"The Pope is continuing physical and respiratory therapy, with the expected results, which means his voice is also improving," the Vatican said.
"There is obviously also time for work, which the Pope does partly sitting at a desk."
That included clearing the path to canonisation for the first saints to hail from Venezuela and Papua New Guinea, as well as an archbishop killed during the massacres of Armenians in 1915.
The decrees were approved last Friday in co-ordination with the curia, or Vatican hierarchy, from Santa Marta, the Vatican hotel where the Pope's apartment is located.
Announced on Monday, they relate to the canonisation of Peter To Rot, a layman from Papua New Guinea who was declared a martyr for the faith after he died in prison in World War II, Venezuelan religious founder Mother MarÃa del Monte Carmelo and Archbishop Ignatius Choukrallah Maloyan, who was executed during the mass killings of Armenians in 1915 along with 13 priests when they refused to renounce their faith.

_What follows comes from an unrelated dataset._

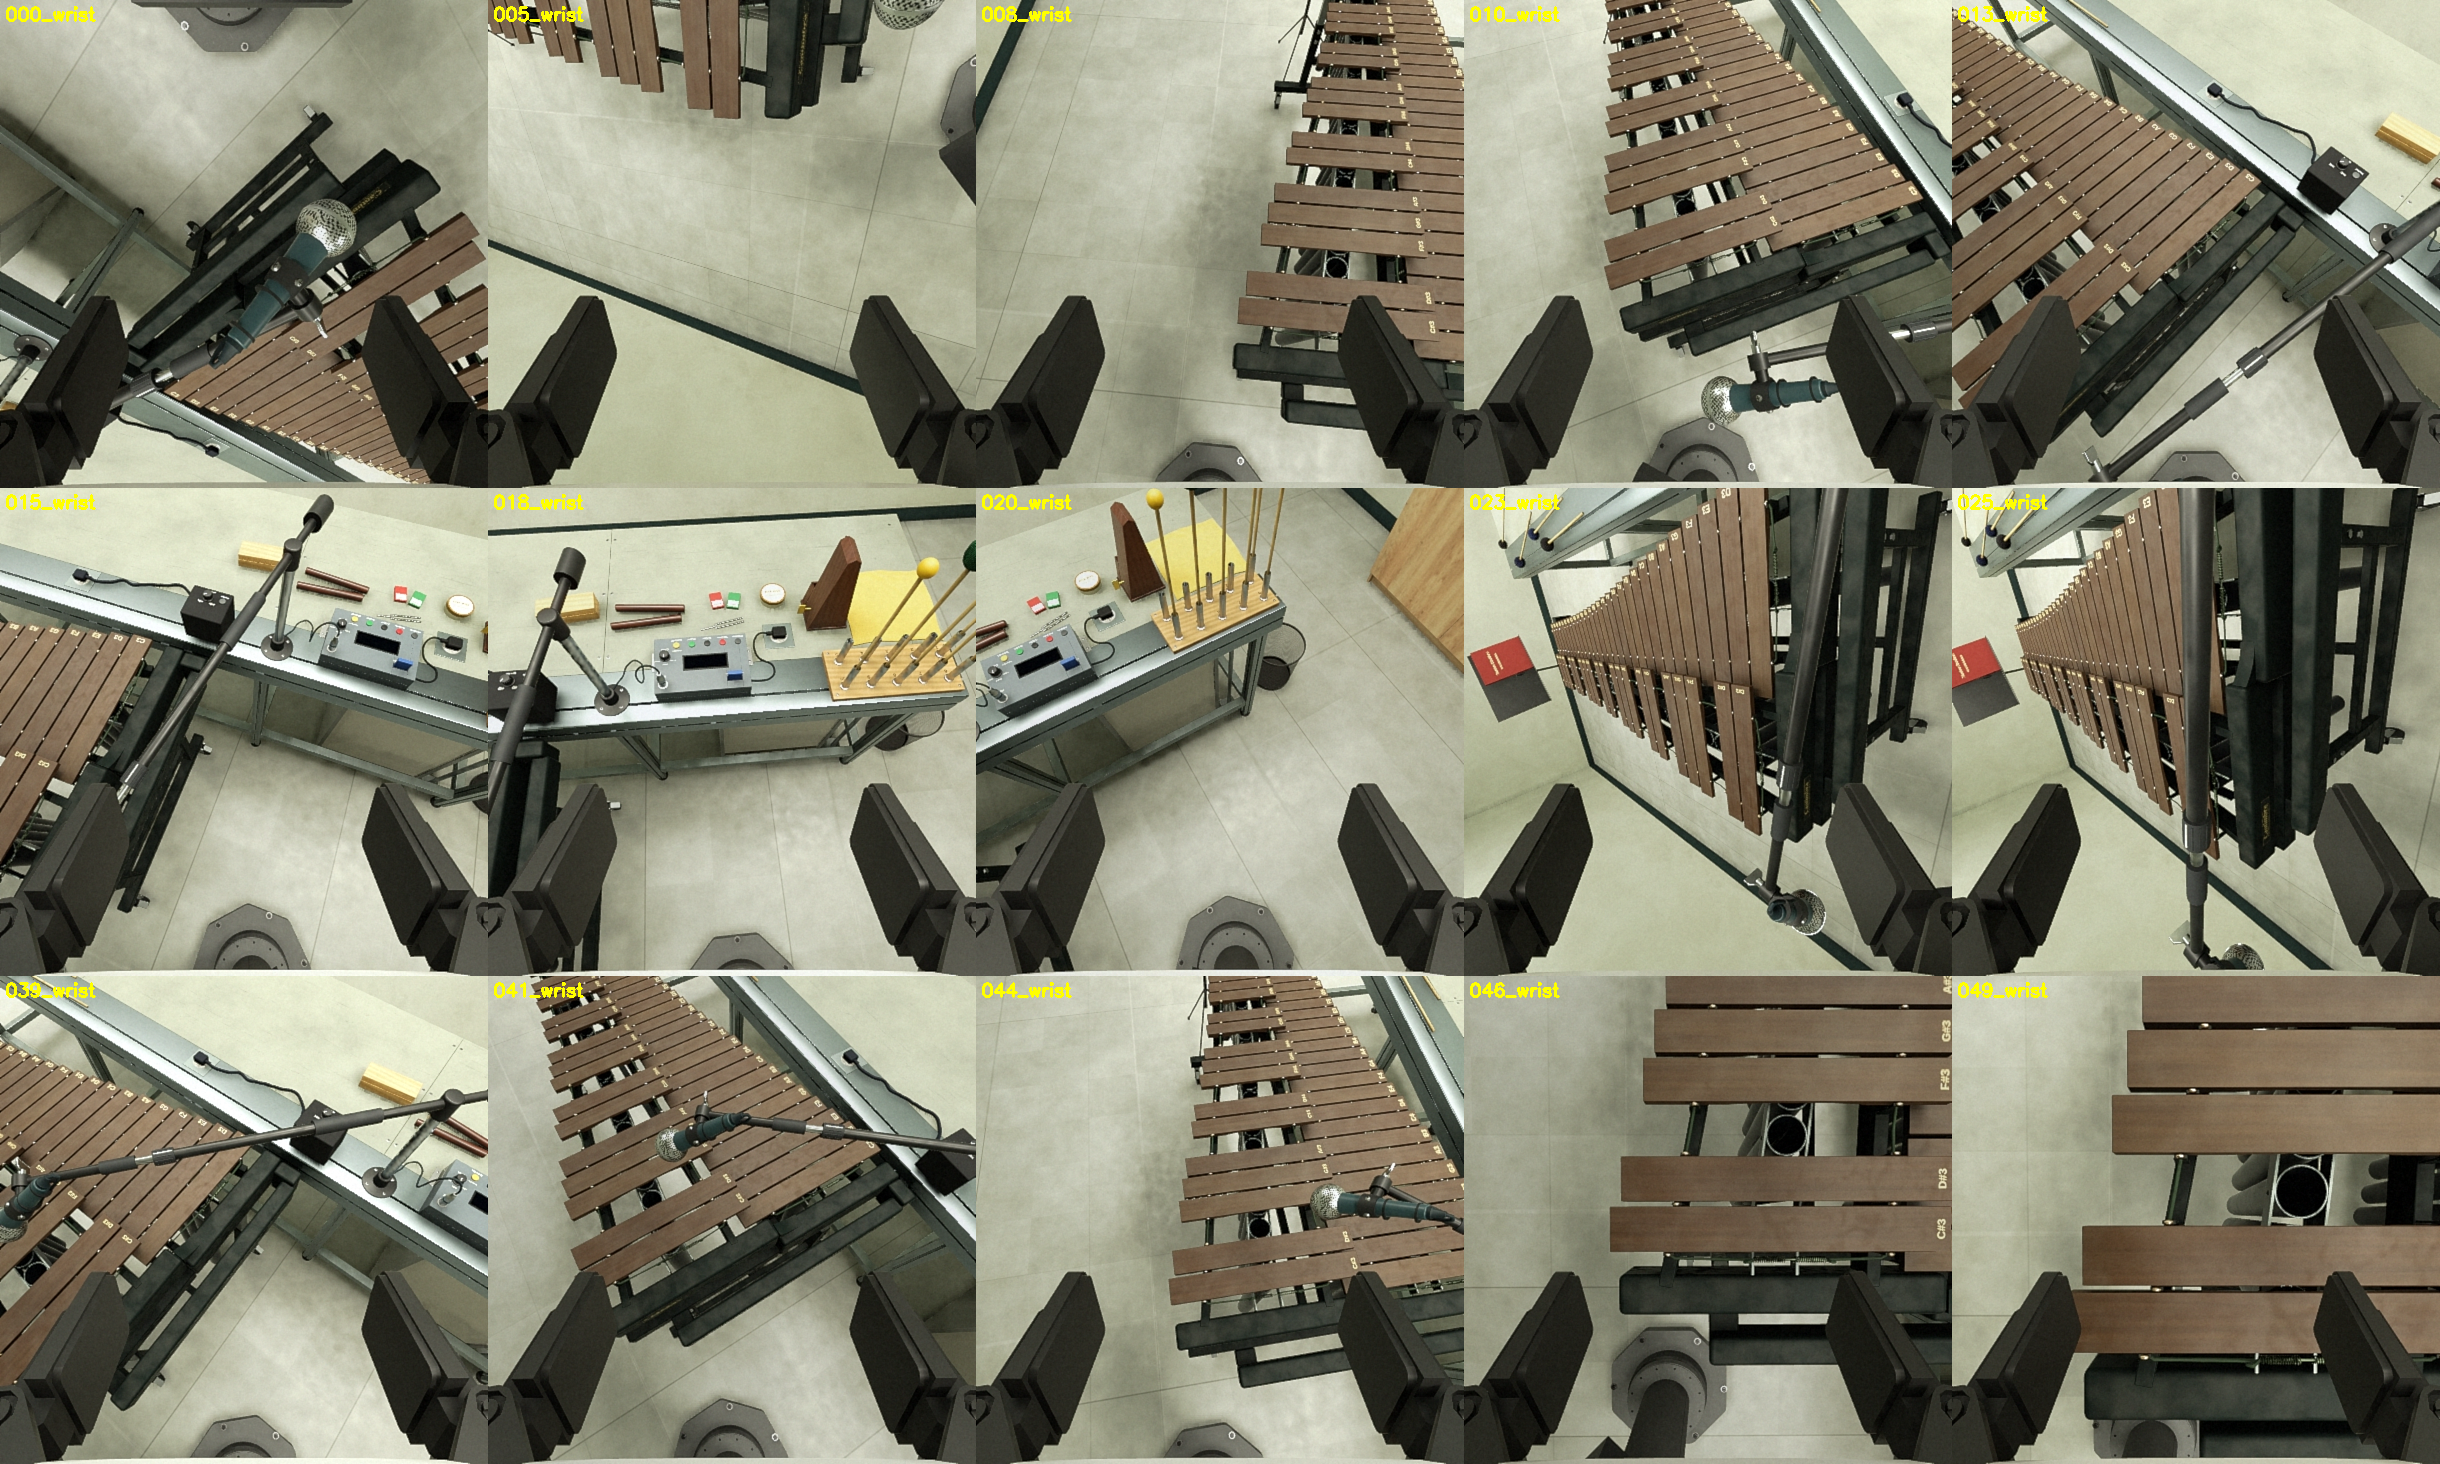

Maloyan was among an estimated 1.5 million people killed in the events, which are widely viewed by scholars as the first genocide of the 20th century.
Turkey's government rejects that the deaths constituted genocide, saying the toll has been inflated and that those killed were victims of civil war and unrest.
The Vatican said that the 88-year-old pontiff remains in a good mood, and he continues to receive greetings of affection from the faithful.
An X-ray this week shows a "slight improvement" in a lingering lung infection, the Vatican said.
Doctors have said that the Pope has recovered from the pneumonia but that a fungal infection in his airways would take months to clear under pharmaceutical treatment.
Francis has not had any official visitors since returning on March 23 to the Vatican although the doctor who co-ordinated his hospital treatment at Rome's Gemelli hospital, Dr. Sergio Alfieri, visited him last Wednesday and intends to make weekly visits to monitor his recovery.
Doctors have ordered two months of rest to fully recover from the illness that nearly killed him, and to avoid large gatherings.
The Vatican has not yet said whether the Pope would be able to participate in any celebration during Holy Week leading up to Easter on April 20.
Alfieri said that the Pope was near death during an acute respiratory crisis eight days after his February 14 hospitalisation, and that both the pontiff and his primary medical caregiver consented to "decisive" measures despite the risks that it posed to his organs.